I moan about the cold same as all my co-workers (Canadians' facility to talk about weather came from our English ancestry).
BUT: I still miss snow. I still miss dramatic shifts of seasons, with bold autumn colours and brilliant Christmas-card first-snow scenes.
The village where I now live has a lot of early 20th c. construction, which I'm guessing is just the latest in a long series of settlements on the north side of the Thames from Reading. Most of the interesting bits of Reading are already built over - there's a bit of ruined abbey to see, but most of the centre of town has been paved over, and renamed after the former sites (Greyfriar's Walk, Abbey Lane, Gunsmith Lane, etc.)
The first bridge between Caversham and Reading was built around 1250 - so evidently someone needed to cross between the two communities.
The St. Anne's chapel built on the bridge was a pilgrimage point to visit the relic: the spear point that pierced Christ's side was thoughtfully brought to the chapel by a one-winged angel, according to contemporary accounts. Maybe, since he wasn't going all the way to London, he only needed one wing to get as far as Reading...

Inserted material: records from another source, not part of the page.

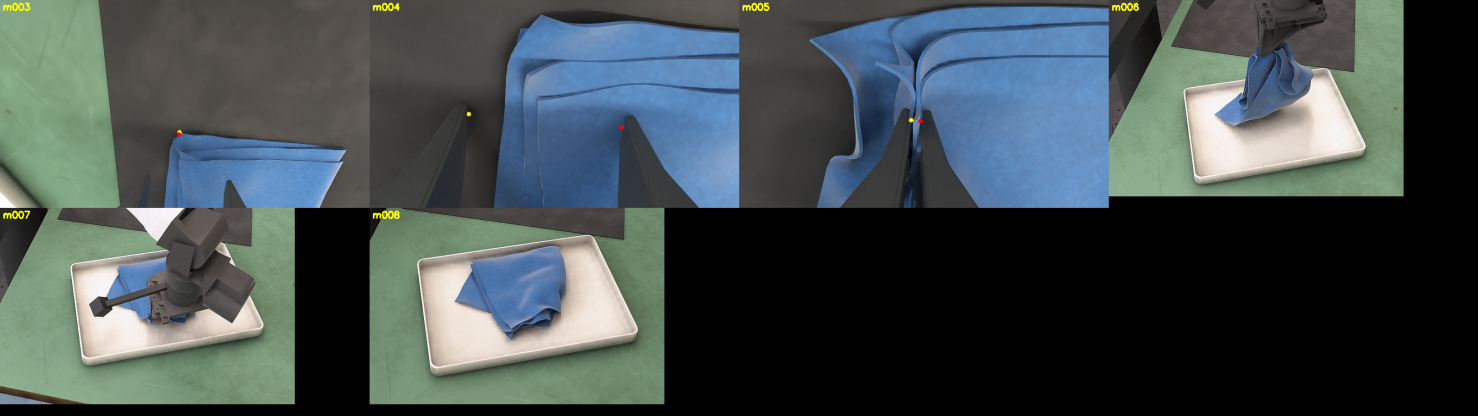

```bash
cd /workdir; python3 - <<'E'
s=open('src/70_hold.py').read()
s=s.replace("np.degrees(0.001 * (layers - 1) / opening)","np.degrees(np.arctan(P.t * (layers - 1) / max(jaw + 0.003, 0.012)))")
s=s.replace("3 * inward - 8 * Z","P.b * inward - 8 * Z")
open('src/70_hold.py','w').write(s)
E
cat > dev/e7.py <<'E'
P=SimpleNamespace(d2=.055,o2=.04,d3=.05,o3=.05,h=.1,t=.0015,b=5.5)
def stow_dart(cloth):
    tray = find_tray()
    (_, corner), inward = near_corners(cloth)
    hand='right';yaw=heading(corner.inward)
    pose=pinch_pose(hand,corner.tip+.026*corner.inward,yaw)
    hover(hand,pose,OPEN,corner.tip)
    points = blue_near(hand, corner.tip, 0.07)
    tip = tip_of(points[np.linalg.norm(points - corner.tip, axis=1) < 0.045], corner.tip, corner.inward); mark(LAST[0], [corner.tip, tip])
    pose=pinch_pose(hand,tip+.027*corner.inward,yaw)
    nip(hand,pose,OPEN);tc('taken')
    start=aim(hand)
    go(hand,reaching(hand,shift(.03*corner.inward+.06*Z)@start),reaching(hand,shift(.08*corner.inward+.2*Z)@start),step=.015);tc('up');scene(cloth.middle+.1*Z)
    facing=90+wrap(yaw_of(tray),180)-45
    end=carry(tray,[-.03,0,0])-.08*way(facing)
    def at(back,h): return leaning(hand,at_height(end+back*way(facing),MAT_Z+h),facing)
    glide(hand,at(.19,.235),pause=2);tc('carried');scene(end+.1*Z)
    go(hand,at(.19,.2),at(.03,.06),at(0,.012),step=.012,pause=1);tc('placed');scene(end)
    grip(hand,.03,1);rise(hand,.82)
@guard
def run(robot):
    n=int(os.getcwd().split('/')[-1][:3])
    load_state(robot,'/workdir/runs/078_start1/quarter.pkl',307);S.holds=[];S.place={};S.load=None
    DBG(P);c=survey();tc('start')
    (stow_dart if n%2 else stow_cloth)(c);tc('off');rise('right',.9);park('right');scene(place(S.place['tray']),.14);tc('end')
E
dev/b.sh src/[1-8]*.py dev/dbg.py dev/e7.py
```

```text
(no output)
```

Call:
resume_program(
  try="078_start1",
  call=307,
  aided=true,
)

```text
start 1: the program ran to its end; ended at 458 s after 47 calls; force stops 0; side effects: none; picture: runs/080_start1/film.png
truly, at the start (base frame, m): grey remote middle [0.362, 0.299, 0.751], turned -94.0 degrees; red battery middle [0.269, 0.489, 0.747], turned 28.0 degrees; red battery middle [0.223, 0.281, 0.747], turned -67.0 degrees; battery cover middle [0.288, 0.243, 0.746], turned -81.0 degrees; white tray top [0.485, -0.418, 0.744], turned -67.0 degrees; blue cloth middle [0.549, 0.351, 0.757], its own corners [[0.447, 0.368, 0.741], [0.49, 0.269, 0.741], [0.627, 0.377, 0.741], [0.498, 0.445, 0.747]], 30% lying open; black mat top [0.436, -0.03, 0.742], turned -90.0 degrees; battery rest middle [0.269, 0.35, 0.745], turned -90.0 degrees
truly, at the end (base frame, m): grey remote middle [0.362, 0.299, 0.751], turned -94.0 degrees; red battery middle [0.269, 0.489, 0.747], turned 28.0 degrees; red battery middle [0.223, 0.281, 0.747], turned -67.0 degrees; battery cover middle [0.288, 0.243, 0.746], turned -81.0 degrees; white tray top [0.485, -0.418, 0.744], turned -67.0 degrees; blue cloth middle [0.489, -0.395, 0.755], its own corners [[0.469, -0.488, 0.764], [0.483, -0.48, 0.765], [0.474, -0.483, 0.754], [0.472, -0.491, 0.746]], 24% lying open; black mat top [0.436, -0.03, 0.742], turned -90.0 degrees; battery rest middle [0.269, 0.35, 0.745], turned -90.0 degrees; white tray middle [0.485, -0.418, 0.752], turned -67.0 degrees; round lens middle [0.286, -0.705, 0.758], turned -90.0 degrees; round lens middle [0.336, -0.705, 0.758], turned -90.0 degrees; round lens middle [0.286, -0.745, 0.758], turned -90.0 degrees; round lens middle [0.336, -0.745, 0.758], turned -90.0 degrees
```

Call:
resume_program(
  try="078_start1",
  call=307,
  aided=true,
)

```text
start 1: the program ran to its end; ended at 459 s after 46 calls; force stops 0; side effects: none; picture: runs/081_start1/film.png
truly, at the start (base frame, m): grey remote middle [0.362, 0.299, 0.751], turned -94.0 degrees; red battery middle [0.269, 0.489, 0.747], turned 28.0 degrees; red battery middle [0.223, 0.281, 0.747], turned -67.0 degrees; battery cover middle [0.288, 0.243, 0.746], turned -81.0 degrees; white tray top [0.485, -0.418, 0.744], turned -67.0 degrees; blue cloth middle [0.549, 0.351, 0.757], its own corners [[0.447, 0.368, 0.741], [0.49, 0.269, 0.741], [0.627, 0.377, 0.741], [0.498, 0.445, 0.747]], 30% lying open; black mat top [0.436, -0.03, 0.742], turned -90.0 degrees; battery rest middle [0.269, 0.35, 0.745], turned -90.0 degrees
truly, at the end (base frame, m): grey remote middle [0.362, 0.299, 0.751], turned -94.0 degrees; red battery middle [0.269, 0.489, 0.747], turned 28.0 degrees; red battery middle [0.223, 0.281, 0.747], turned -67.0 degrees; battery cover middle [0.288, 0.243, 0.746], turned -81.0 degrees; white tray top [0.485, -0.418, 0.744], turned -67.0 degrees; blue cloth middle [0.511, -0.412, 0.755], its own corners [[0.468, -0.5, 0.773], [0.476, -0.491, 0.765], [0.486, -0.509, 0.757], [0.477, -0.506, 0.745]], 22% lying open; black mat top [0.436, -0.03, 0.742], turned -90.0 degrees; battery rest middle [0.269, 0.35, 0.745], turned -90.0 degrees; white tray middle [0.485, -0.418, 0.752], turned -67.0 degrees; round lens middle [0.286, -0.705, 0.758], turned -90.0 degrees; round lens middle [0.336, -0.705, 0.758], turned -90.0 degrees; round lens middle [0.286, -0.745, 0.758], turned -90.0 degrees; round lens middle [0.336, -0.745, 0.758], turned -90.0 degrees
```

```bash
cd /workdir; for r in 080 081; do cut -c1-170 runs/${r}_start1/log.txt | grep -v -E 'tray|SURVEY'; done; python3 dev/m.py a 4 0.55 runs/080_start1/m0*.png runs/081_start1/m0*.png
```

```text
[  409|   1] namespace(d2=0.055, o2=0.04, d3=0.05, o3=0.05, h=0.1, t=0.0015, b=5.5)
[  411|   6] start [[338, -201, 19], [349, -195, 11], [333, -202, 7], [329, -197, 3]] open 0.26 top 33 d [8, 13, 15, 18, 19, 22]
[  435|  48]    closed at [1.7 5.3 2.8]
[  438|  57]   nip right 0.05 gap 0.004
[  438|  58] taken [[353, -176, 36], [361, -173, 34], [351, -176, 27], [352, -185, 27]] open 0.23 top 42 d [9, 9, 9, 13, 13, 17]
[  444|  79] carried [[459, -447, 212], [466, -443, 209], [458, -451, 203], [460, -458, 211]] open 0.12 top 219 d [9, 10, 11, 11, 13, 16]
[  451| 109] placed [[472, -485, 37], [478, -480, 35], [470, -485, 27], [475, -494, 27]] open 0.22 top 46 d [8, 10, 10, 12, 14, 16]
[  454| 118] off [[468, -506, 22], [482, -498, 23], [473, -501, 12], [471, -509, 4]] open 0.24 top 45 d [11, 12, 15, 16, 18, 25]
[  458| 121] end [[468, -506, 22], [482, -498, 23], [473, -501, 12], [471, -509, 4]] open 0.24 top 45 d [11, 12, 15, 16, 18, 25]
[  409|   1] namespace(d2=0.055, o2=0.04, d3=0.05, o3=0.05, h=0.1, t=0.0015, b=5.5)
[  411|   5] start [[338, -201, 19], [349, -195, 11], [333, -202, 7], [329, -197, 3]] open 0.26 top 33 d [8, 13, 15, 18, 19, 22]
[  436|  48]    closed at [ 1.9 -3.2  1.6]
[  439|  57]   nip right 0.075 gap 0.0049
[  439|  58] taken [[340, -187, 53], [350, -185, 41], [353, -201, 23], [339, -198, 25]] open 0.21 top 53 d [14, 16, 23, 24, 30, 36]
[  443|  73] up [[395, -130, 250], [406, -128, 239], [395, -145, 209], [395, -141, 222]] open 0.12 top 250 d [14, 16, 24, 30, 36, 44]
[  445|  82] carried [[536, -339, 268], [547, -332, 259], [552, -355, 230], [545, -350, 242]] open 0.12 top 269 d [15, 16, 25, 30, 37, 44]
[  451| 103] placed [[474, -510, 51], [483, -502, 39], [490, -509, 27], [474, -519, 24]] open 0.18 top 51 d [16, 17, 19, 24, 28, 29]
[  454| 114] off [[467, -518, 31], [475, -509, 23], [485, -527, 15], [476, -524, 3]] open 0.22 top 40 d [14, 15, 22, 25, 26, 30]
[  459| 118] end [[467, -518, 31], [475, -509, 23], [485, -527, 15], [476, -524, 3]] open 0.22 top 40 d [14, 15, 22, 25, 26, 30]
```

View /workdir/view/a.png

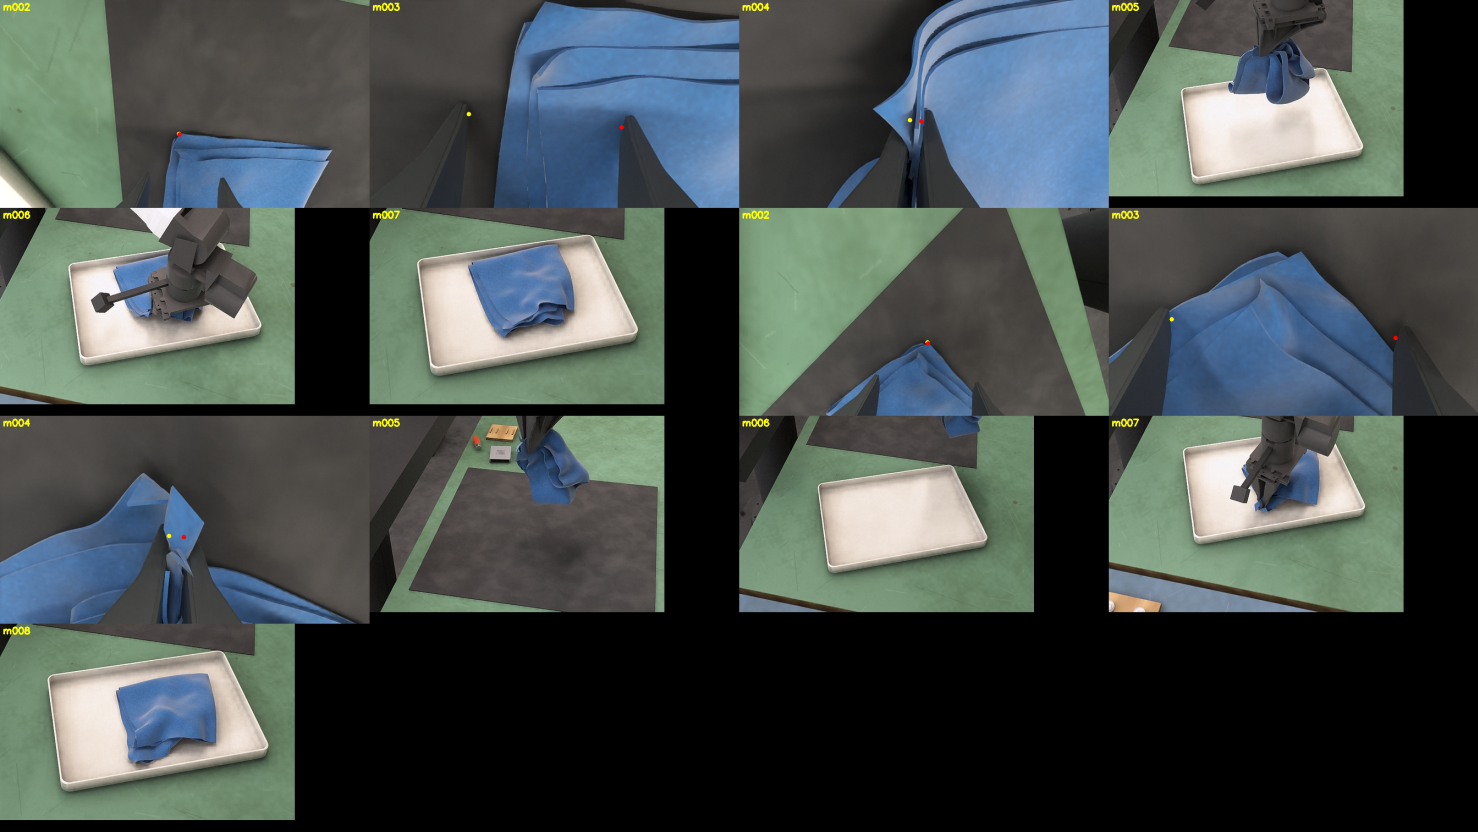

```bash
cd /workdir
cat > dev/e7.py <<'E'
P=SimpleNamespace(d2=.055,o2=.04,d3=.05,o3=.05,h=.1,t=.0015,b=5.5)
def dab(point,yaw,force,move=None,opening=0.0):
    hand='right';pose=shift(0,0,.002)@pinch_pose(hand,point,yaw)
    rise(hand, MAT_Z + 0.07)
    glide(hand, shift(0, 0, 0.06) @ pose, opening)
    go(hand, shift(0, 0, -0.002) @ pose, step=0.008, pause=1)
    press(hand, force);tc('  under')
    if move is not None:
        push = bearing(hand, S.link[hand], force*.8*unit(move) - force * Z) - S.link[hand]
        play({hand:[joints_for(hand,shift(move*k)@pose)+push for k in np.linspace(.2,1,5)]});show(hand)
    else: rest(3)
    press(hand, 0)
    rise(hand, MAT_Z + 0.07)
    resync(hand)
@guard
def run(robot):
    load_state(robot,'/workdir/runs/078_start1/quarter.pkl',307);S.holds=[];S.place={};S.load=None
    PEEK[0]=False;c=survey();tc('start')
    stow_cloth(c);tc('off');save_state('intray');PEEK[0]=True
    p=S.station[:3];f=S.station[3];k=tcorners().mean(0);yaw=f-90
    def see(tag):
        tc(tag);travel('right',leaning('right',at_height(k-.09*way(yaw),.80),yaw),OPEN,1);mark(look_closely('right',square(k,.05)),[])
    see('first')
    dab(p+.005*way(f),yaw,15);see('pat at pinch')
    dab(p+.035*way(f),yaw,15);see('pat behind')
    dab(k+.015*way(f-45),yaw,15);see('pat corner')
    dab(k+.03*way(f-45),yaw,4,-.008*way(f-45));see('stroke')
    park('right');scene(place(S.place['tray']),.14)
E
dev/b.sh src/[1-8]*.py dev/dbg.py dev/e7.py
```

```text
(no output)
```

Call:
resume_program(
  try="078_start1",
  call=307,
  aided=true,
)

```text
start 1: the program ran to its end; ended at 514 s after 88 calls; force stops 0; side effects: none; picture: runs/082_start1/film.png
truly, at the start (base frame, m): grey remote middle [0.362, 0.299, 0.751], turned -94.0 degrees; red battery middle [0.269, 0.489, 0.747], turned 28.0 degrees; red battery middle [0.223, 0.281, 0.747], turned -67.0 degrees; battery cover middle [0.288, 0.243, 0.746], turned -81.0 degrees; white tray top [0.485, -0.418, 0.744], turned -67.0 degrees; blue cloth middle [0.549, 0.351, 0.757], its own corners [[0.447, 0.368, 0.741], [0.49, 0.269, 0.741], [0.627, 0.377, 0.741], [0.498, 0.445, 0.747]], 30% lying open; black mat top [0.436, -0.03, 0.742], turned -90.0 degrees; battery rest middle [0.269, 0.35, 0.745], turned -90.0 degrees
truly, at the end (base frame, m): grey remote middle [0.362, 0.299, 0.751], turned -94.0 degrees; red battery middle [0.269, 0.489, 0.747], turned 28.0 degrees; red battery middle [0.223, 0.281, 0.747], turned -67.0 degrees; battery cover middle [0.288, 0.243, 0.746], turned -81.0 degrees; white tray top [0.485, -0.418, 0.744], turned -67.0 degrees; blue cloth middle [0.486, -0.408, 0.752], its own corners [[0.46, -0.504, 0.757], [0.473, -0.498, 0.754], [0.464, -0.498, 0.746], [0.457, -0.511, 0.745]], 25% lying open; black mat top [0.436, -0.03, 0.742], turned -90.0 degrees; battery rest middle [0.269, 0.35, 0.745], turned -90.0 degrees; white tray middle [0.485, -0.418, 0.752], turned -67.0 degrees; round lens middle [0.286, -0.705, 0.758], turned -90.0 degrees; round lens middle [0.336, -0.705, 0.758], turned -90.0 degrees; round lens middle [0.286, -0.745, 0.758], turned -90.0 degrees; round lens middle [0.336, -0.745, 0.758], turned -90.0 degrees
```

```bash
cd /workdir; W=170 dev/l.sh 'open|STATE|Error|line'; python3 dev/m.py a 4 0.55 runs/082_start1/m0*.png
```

St. Peter's parish, Caversham, the CofE church where I attended the choral service on Sunday, has a small scroll framed on its wall, indicating that it was had 'right of presentation' dating back to 1162. It came under the control? direction? of Christ Church Oxford in 15<mumble> after the dissolution of the monasteries, and records before 1642 are uncertain. But it does list the priests(? must check exact term) back to the 12th century, and the rectors from 1920s onward.
It's very cool that enough people have lived in Caversham since Norman times to need a local church beside the river, across the Thames from Reading Abbey. But I don't usually stop to think about it very often anymore; I think more about commuting times, distance to nearest shopping, and council taxes, the boring business of living.